NOx (Nitrogen Oxides) occur naturally but when heated it can bond with oxygen creating nitrogen oxide, which can cause smog and also is a part of acid rain. Anything that heats to a high enough temperature can cause NOx, like a car, but power plants are one of the main generators of NOx.

Stopping NOx before it starts

Scientists have found ways to burn the coal in chambers that have more fuel than air so the nitrogen does not have a chance to bond with oxygen. The coal is burned in one chamber then sent to another, in a process called “staged combustion.”

Staged combustion can cut the amount of NOx produced in half, and there are new technologies that act like scrubbers to break apart the NOx.

New bed methods

Traditional coal burners ignite coal in a boiler forming a long flame or the coal would rest on grates. A relatively new type of burner, created in 1979, uses jets of air to create a floating mass of coal that bubble like a volcano. This style of burning uses a “fluidized bed boiler.”
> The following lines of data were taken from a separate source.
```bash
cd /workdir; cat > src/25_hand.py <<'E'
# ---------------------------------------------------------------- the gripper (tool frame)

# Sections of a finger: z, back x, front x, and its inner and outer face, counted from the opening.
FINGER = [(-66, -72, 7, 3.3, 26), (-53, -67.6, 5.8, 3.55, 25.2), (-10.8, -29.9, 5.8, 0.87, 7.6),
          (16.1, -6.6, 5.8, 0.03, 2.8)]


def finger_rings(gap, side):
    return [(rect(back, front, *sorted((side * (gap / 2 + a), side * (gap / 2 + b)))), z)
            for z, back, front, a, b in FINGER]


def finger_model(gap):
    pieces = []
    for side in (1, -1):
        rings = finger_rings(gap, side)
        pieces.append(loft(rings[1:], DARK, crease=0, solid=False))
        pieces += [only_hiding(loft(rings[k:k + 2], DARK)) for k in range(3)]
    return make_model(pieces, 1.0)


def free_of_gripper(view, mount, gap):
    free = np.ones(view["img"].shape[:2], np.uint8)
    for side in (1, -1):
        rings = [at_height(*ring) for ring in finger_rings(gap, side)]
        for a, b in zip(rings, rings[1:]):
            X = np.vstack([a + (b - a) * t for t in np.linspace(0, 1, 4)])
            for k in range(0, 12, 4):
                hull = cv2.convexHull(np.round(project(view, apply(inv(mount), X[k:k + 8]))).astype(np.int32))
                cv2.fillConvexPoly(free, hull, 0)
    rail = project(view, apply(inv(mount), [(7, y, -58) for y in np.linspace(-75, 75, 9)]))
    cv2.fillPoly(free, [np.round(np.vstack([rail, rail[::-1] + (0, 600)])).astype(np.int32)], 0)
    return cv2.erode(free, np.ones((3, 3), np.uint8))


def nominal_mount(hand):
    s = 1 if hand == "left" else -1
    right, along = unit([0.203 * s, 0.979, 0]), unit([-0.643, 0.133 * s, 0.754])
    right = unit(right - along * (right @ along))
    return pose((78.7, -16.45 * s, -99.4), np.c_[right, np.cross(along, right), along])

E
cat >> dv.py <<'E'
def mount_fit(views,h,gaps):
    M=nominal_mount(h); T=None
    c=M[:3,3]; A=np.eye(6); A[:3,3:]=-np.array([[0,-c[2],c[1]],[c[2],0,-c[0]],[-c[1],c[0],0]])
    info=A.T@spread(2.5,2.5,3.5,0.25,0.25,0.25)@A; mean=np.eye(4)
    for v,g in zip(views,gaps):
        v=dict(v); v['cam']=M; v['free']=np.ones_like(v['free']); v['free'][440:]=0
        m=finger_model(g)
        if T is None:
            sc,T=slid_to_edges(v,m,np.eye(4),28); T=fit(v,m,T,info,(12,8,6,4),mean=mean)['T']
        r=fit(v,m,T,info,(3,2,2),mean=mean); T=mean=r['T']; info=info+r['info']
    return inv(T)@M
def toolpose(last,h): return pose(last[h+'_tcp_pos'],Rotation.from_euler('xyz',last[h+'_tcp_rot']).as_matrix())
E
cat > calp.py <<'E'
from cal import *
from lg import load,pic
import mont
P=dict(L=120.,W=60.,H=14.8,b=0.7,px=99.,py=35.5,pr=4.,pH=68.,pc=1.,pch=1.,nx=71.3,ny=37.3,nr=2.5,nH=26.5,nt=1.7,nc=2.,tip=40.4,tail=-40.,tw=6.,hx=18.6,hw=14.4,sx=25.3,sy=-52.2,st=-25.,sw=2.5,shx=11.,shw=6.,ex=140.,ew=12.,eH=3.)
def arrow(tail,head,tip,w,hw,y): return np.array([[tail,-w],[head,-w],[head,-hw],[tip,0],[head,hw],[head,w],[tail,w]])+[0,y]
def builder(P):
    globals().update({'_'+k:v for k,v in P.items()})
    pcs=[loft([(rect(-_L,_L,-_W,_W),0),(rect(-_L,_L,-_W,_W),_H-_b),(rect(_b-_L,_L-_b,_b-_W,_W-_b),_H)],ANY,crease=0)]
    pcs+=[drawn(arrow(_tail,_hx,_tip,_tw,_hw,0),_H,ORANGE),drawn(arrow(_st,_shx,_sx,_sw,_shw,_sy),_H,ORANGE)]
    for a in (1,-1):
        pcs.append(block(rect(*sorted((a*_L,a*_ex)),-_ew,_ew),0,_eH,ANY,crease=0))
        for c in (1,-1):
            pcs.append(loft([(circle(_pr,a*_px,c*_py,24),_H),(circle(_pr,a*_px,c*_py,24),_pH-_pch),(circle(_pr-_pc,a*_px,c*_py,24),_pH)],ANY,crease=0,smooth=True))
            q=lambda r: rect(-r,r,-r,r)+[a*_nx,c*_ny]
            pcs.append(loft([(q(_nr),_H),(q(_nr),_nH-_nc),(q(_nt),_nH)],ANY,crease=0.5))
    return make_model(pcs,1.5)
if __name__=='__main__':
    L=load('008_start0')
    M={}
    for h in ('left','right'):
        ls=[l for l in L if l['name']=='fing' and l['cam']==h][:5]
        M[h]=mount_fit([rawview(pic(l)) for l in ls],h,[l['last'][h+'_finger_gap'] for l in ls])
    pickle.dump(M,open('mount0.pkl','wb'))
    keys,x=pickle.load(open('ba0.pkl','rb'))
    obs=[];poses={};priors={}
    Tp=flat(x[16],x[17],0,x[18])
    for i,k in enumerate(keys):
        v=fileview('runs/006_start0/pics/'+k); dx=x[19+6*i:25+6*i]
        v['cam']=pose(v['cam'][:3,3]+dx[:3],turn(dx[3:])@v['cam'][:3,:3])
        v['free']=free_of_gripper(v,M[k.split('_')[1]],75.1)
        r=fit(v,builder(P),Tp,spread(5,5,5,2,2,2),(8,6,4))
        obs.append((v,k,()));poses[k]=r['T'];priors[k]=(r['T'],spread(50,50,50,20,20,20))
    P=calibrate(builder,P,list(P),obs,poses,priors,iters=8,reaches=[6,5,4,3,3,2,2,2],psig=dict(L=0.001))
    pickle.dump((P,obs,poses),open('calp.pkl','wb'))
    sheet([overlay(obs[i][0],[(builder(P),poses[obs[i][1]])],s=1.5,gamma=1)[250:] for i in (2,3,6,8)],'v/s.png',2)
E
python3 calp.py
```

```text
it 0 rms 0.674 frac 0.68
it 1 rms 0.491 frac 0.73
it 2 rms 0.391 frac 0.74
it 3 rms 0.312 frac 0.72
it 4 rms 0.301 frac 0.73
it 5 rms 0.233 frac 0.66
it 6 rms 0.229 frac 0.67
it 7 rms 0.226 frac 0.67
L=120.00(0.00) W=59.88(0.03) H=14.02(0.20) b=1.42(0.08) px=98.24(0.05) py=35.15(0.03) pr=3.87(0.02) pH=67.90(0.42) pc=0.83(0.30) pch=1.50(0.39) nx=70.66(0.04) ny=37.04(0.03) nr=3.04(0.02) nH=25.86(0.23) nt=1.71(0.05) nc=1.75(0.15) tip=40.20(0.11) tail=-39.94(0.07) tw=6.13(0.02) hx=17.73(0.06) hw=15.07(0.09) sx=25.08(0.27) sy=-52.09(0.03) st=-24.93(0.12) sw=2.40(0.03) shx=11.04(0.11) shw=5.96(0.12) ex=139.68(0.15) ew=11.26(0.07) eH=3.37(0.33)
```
The tumbling of the coals in this process allows scientists to put limestone into the area more easily (think back to the sulfur section).

This type of boiler also burns “cooler” than older boilers. The cooler temperatures mean less NOx is created.

These two elements combined mean fluidized boilers can burn dirtier coal and still remove about 90-percent of the sulfur and nitrogen pollutants, according to the U.S. Department of Energy.

New fluidized boilers are popping up around the country and a new form of the boiler, a “pressurized fluidized bed boiler” creates energy from coal and steam.

Coal as a gas

Though most people think of coal as a solid black material, it is just a mixture of atoms that can be manipulated to make a new substance, like a gas. Using heat and water, scientists can break coal into its component parts: hydrogen and carbon monoxide.

This gas can be used to spin a turbine and generate electricity. The gas that leaves the gas turbine is hot enough to boil water making steam which can spin yet another turbine making more electricity.

Carbon Sequestration

About one third of the U.S.'s carbon emissions come from power plants and other major points. Carbon capture and storage technology (CCS) exists to stabilize and reduce the carbon concentration. This process involves taking power plants' carbon dioxide emissions and storing it away from the atmosphere.

But today's CCS technologies are not cheap. They add about 75-percent to the cost of electricity produced by a pulverized coal plant (the most common type of coal-burning power plant) and 35-percent to the cost of electricity created by advanced gasification-based plants.

Carbon sequestration is a geologic technique of storing carbon dioxide emissions permanently in geologic formations. This includes areas that have stored oil, natural gas and brine. This technique is not a vailable everywhere and often depends on a plant's location near usable geologic formations.